Moosrambagh also Moosa Ram Bagh is an old suburb of Hyderabad, Telangana, India. It is named after the French military commander Monsieur Raymond who served the Nizams of the Hyderabad state during the 18th century. His tomb, Raymond's Tomb, is located near Asman Garh Palace. The locality of "Moosa-Ram-Bagh" is named after him. Wherein, Bagh refers to "a garden" as the area was once covered by extensive greenery.

==History==
Raymond became a close friend of the second Asaf Jah, Nizam Ali Khan. Raymond was not only held in high esteem by the 2nd Nizam, but had also won the love and trust of the local people. He made himself popular through his kindness, bravery and contribution to Hyderabad. To the Muslims, he was Musa Rahim, and to the Hindus, he was Musa Ram.

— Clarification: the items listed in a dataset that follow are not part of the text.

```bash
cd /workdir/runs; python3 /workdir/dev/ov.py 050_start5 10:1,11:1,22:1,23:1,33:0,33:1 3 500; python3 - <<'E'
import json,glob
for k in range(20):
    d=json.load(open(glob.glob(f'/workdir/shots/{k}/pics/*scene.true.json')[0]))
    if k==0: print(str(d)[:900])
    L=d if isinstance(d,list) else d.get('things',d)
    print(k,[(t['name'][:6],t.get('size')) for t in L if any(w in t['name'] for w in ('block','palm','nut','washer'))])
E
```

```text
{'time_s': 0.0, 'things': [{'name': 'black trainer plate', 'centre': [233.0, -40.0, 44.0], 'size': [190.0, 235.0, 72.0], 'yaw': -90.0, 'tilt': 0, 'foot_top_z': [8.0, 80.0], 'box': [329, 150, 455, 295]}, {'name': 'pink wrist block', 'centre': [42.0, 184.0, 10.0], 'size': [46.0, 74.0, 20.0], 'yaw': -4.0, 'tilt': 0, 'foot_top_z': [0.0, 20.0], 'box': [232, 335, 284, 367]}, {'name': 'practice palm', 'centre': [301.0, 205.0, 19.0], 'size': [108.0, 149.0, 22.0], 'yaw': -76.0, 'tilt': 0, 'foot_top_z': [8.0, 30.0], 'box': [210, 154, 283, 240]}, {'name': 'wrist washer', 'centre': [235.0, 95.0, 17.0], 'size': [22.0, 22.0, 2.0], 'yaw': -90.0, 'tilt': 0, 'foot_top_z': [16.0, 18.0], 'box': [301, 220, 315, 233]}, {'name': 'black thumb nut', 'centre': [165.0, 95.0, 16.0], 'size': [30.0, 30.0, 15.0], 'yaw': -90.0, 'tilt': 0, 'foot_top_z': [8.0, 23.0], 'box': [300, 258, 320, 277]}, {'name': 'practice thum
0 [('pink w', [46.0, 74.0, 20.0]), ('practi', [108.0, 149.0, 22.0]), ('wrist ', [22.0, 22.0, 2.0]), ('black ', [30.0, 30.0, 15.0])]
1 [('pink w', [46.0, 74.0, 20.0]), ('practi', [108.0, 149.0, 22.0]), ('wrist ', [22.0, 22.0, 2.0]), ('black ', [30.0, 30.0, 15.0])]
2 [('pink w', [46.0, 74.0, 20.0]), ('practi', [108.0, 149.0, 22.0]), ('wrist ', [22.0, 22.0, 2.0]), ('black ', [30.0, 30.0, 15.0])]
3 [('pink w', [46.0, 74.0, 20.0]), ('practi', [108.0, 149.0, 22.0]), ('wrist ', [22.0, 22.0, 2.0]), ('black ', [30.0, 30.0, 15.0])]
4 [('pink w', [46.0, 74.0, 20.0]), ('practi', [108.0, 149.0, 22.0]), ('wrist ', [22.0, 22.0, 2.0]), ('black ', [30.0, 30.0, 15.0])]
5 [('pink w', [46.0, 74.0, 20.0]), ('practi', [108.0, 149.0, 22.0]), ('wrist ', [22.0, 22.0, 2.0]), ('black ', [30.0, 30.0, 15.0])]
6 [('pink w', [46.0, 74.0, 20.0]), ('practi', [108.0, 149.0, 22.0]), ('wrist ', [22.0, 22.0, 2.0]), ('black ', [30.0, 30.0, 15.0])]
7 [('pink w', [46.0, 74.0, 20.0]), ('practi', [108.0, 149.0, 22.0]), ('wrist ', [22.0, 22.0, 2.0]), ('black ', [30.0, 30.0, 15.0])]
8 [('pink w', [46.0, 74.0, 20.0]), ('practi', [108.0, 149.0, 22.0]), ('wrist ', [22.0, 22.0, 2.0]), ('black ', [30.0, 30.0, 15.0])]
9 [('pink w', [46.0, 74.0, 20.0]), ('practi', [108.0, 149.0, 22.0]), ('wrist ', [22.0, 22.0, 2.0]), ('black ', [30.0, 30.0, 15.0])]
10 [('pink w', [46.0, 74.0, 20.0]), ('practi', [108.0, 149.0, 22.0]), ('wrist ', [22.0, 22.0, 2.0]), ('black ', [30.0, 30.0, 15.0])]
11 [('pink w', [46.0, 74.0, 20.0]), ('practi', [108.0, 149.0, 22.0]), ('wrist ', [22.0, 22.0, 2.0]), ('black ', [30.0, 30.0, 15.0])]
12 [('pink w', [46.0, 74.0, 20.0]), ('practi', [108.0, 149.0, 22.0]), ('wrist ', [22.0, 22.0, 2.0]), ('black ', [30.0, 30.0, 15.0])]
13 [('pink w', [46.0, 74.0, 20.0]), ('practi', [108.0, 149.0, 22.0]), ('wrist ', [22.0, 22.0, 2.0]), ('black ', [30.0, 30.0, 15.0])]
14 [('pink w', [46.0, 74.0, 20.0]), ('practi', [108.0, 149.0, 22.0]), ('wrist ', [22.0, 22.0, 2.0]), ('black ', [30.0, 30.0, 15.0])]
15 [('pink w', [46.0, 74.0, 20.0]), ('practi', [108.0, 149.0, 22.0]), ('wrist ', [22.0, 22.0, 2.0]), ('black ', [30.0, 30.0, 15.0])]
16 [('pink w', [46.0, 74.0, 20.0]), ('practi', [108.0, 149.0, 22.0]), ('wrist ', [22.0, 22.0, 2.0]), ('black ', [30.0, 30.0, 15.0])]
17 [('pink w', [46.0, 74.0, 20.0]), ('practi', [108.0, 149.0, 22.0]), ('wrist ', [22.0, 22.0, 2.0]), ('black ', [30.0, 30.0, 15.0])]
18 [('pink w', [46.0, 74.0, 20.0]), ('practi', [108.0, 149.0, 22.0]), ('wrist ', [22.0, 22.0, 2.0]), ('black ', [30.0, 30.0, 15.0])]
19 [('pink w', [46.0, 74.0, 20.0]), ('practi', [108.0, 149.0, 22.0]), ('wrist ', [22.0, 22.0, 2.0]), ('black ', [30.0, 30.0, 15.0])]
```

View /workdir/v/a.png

George Bruce Malleson said that
"No European of mark who followed him in India, ever succeeded in gaining to such an extent the love, the esteem, the admiration of the natives of the country."

==Commercial area==
Moosrambagh has many shops catering to all the needs of its residents. The popular Hyderabadi restaurants Capital ( Shaam) and Bawarchi are located here. The suburb also has Doordarshan's TV tower.

==IT tower==
On 2 October 2023, BRS Working President, Minister for Municipal Administration & Urban Development, Industries and IT&C K. T. Rama Rao laid the foundation stone of the 30-floor Malakpet IT tower- iTek Nucleus in Moosarambagh area. The IT tower will span 11 acres with a built-up space of 15 lakh sqft with a cost of Rs. 701 crores and will create 50,000 direct and indirect jobs. IT Tower is set to be completed in 36 months. The IT tower will be near the Musarambagh metro station.

==Transport==
The state-owned TSRTC runs the city bus service, connecting to all the major centres of the city. There is also a Hyderabad metro station, connecting it to other parts of city.